Он оправдал фамильный девиз: «Здоров как Вин – отец и сын». Оглядываясь назад в пятьдесят лет, он видел сужающееся удаление лишь одного больничного коридора (с парой обутых в белое опрятных ножек, спешащих прочь), по которому его когда-либо провозили в кресле-каталке. Теперь, однако, он стал замечать, что в сводах его физического благополучия возникли скрытые ветвящиеся трещинки, как если бы неотвратимый распад слал к нему сквозь толщу статичного серого времени своих первых эмиссаров. Заложенность носа вызывала удушливые сны, а на пороге легчайшей простуды поджидала невралгия со своей тупой пикой. Чем шире становился его прикроватный столик, тем больше он загромождался такими решительно необходимыми ночью вещами, как капли от насморка, эвкалиптовые пастилки, восковые ушные затычки, желудочные таблетки, снотворные пилюли, минеральная вода, цинковая мазь с дополнительным колпачком (на случай, если изначальный сбежит под кровать) и большой носовой платок, чтобы утирать пот, собирающийся между правой челюстью и правой ключицей, не желающими свыкнуться ни с его новой дородностью, ни с его привычкой спать только на одном боку, дабы не слышать сердцебиения: как-то ночью в 1920 году он совершил ошибку, подсчитав общее число отпущенных ему (на следующие полвека) ударов сердца, и теперь нелепая спешка обратного отсчета раздражала его и ускоряла темп, с которым он несся в могилу. За время своих одиноких и совершенно избыточных странствий он приобрел болезненную чувствительность к ночным шумам в роскошных гостиницах
До того, как он свел знакомство (в восемьдесят лет) с тактичным и заботливым, грубоватым и начитанным доктором Лагоссом, который с тех пор жил и странствовал вместе с ним и Адой, Ван не выносил врачей. Несмотря на собственное медицинское образование, он не мог избавиться от низкого, суеверного подозрения, подобающего деревенщине, что врач, накачивающий грушу тонометра или слушающий его хрипы в легких, уже знает, но пока держит в секрете, какой роковой недуг выявлен у него с несомненностью самой смерти. Он с горькой усмешкой вспомнил своего покойного зятя, поймав себя на том, что скрывает от Ады, что у него время от времени боли в мочевом пузыре или что у него снова было головокружение после стрижки ногтей на ногах (процедура, которую Ван выполнял самостоятельно, поскольку не терпел прикосновения чужого человека к своим голым ступням).

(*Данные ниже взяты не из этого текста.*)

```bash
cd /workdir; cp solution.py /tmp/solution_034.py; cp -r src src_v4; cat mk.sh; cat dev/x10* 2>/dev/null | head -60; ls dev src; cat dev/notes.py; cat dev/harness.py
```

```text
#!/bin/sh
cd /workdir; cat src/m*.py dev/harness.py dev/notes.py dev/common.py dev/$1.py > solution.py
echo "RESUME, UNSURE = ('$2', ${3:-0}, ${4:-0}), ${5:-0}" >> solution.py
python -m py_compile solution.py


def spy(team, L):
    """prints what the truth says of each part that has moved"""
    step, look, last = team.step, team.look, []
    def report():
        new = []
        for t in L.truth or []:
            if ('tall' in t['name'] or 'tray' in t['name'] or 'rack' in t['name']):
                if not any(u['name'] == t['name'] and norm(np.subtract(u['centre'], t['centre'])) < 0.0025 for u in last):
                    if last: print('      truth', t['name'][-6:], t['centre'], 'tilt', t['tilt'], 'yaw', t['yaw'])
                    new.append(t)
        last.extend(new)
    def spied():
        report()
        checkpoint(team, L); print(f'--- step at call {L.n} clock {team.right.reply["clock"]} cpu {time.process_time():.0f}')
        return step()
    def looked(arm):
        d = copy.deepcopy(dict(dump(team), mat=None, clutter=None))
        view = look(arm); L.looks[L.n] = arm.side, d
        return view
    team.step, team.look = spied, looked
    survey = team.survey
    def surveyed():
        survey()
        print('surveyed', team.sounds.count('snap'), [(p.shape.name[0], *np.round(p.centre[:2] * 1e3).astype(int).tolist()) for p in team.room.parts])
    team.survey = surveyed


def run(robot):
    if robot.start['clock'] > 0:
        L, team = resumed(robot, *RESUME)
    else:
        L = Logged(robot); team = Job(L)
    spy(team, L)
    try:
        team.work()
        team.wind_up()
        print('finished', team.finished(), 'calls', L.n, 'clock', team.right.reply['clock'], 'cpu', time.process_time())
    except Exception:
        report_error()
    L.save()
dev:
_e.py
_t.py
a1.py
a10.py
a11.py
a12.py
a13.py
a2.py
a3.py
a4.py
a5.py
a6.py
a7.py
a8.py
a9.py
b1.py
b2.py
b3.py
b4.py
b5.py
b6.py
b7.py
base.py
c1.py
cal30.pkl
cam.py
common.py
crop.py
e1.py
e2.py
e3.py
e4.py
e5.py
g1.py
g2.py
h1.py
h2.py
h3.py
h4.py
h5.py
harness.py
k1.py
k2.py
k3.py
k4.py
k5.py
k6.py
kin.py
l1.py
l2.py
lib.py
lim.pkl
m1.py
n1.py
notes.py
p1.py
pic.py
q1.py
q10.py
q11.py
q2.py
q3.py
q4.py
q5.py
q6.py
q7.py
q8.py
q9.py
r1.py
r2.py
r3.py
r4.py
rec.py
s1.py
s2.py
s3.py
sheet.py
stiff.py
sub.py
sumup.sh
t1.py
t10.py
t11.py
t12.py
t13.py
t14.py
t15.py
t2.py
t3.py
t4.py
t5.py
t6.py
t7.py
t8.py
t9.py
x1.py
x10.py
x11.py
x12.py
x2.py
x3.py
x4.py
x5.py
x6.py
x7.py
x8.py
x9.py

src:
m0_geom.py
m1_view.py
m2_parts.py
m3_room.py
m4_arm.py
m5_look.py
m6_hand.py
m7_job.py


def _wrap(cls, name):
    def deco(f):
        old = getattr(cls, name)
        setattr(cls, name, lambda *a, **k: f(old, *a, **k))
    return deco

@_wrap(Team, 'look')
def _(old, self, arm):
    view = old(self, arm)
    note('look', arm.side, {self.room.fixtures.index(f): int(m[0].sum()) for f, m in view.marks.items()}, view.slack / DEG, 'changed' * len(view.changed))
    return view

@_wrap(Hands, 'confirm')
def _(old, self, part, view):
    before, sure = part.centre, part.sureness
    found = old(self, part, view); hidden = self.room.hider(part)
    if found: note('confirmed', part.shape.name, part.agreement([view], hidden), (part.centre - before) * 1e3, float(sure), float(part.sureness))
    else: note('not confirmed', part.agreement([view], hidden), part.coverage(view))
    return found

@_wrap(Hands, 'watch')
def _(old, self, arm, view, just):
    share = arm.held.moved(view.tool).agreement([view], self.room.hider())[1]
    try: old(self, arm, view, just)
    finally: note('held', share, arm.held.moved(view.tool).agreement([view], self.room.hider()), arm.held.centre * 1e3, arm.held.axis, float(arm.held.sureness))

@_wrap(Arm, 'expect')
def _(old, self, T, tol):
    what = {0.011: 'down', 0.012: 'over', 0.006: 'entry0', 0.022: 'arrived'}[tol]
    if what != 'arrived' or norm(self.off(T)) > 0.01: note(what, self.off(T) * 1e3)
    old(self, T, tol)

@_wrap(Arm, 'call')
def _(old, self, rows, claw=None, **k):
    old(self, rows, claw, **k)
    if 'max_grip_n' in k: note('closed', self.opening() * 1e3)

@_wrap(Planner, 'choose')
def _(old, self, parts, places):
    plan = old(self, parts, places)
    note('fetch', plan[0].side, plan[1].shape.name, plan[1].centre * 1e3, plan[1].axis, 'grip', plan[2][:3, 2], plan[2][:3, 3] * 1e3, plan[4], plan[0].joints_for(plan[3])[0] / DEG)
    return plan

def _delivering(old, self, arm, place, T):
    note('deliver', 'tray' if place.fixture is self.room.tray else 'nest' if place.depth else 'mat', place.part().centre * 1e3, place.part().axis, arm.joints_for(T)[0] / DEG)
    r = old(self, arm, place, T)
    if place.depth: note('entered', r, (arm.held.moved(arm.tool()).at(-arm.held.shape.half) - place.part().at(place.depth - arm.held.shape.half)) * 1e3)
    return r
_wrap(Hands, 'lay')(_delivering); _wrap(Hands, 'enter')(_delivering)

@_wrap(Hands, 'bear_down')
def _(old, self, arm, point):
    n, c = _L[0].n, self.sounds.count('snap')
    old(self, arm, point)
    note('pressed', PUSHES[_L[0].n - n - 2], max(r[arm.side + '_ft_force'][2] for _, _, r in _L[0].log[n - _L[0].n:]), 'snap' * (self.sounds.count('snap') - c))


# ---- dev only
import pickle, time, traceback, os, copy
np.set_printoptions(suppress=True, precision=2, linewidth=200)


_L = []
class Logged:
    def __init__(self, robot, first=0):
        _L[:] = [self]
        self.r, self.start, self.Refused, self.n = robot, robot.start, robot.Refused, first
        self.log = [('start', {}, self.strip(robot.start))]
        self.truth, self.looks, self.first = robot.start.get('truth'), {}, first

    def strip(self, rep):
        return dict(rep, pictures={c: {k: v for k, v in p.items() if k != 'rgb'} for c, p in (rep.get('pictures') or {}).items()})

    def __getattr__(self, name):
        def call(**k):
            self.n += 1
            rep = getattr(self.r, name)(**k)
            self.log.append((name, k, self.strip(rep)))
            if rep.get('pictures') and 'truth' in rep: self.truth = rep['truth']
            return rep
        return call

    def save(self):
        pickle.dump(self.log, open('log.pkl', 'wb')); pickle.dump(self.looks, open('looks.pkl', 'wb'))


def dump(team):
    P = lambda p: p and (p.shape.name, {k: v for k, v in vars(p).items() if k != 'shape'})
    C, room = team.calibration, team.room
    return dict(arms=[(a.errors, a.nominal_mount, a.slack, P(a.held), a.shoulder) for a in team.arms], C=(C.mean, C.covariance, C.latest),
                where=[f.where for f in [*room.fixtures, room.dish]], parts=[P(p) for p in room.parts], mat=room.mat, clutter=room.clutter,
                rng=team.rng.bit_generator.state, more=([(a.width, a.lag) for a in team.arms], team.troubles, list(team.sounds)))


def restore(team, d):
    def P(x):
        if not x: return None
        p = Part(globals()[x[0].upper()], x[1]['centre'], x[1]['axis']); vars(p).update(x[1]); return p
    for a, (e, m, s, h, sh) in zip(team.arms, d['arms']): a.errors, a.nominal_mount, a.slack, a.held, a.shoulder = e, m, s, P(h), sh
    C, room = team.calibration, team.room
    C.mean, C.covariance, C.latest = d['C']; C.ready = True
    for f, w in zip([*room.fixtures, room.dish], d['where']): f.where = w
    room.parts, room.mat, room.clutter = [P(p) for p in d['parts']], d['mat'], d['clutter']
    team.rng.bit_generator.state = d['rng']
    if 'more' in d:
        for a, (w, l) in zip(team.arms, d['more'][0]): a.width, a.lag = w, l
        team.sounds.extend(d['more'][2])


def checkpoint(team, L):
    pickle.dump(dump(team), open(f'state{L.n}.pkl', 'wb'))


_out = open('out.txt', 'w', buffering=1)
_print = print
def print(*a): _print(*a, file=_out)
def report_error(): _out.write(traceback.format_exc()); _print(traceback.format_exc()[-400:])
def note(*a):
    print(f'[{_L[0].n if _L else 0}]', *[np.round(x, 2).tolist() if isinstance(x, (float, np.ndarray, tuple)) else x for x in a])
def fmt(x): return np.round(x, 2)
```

Будто стараясь извлечь из собственного тела максимальную выгоду, пока его не унесли, как блюдо, с которого подбираешь последние лакомые кусочки, он теперь ценил такие скромные утехи, как выжимание угревого червячка, или добывание длинным ногтем мизинца зудящей жемчужины из глубин левого уха (правое было менее плодоносным), или позволял себе то, что Бутейан называл le plaisir anglais – когда, задержав дыхание и погрузившись до подбородка в полную ванну, ровно и тайно справляешь малую нужду.
С другой стороны, жизненные неурядицы и неприятности мучили его теперь сильнее, чем раньше. Он выл на дыбе натянутых барабанных перепонок, когда надсаживался саксофон или когда молодая слабоумная особь из рода недосапиенсов выпускала гром своего инфернального мотоцикла. Злостное неповиновение глупых, увертливых вещей – не тот карман, лопнувший шнурок ботинка, свободная вешалка, которая, пожав плечиками, со звоном летит в черную бездну шкафа – заставляло Вана изрыгать эдиповы проклятия его русских пращуров.